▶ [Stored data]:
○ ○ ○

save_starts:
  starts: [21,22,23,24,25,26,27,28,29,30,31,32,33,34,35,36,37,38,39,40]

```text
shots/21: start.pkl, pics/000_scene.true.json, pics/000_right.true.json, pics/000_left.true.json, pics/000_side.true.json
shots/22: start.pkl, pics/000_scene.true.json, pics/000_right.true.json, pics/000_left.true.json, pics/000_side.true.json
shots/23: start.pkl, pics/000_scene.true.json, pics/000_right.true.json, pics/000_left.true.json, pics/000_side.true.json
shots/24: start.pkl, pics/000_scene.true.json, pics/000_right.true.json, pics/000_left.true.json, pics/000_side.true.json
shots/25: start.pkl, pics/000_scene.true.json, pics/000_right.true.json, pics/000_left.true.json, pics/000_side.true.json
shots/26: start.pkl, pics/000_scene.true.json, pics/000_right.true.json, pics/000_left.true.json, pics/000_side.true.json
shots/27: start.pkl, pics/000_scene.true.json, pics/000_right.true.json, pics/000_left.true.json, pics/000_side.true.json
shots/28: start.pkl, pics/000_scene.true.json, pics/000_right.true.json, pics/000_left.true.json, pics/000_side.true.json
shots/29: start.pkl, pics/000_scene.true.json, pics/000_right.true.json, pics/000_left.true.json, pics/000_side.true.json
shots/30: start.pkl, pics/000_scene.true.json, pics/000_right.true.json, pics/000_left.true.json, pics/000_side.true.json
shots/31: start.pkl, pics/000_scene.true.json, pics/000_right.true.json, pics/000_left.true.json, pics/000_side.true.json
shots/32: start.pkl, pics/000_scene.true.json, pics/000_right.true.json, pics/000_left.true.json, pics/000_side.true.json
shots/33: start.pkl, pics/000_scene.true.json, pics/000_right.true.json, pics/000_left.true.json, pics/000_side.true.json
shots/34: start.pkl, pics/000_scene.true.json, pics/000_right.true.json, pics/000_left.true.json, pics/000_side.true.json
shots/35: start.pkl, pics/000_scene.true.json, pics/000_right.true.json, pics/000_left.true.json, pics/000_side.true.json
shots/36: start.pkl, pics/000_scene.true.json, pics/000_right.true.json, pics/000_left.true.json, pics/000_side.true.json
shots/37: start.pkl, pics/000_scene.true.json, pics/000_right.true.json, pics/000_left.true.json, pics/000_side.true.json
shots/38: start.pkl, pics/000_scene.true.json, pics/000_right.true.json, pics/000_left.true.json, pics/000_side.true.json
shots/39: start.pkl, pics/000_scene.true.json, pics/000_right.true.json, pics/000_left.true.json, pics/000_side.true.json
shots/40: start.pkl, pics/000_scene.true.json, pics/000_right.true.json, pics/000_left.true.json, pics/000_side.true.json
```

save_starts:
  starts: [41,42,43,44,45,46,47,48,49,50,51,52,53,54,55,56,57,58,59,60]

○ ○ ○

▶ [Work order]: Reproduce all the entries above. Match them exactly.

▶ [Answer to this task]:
save_starts:
  starts: [21,22,23,24,25,26,27,28,29,30,31,32,33,34,35,36,37,38,39,40]

```text
shots/21: start.pkl, pics/000_scene.true.json, pics/000_right.true.json, pics/000_left.true.json, pics/000_side.true.json
shots/22: start.pkl, pics/000_scene.true.json, pics/000_right.true.json, pics/000_left.true.json, pics/000_side.true.json
shots/23: start.pkl, pics/000_scene.true.json, pics/000_right.true.json, pics/000_left.true.json, pics/000_side.true.json
shots/24: start.pkl, pics/000_scene.true.json, pics/000_right.true.json, pics/000_left.true.json, pics/000_side.true.json
shots/25: start.pkl, pics/000_scene.true.json, pics/000_right.true.json, pics/000_left.true.json, pics/000_side.true.json
shots/26: start.pkl, pics/000_scene.true.json, pics/000_right.true.json, pics/000_left.true.json, pics/000_side.true.json
shots/27: start.pkl, pics/000_scene.true.json, pics/000_right.true.json, pics/000_left.true.json, pics/000_side.true.json
shots/28: start.pkl, pics/000_scene.true.json, pics/000_right.true.json, pics/000_left.true.json, pics/000_side.true.json
shots/29: start.pkl, pics/000_scene.true.json, pics/000_right.true.json, pics/000_left.true.json, pics/000_side.true.json
shots/30: start.pkl, pics/000_scene.true.json, pics/000_right.true.json, pics/000_left.true.json, pics/000_side.true.json
shots/31: start.pkl, pics/000_scene.true.json, pics/000_right.true.json, pics/000_left.true.json, pics/000_side.true.json
shots/32: start.pkl, pics/000_scene.true.json, pics/000_right.true.json, pics/000_left.true.json, pics/000_side.true.json
shots/33: start.pkl, pics/000_scene.true.json, pics/000_right.true.json, pics/000_left.true.json, pics/000_side.true.json
shots/34: start.pkl, pics/000_scene.true.json, pics/000_right.true.json, pics/000_left.true.json, pics/000_side.true.json
shots/35: start.pkl, pics/000_scene.true.json, pics/000_right.true.json, pics/000_left.true.json, pics/000_side.true.json
shots/36: start.pkl, pics/000_scene.true.json, pics/000_right.true.json, pics/000_left.true.json, pics/000_side.true.json
shots/37: start.pkl, pics/000_scene.true.json, pics/000_right.true.json, pics/000_left.true.json, pics/000_side.true.json
shots/38: start.pkl, pics/000_scene.true.json, pics/000_right.true.json, pics/000_left.true.json, pics/000_side.true.json
shots/39: start.pkl, pics/000_scene.true.json, pics/000_right.true.json, pics/000_left.true.json, pics/000_side.true.json
shots/40: start.pkl, pics/000_scene.true.json, pics/000_right.true.json, pics/000_left.true.json, pics/000_side.true.json
```

save_starts:
  starts: [41,42,43,44,45,46,47,48,49,50,51,52,53,54,55,56,57,58,59,60]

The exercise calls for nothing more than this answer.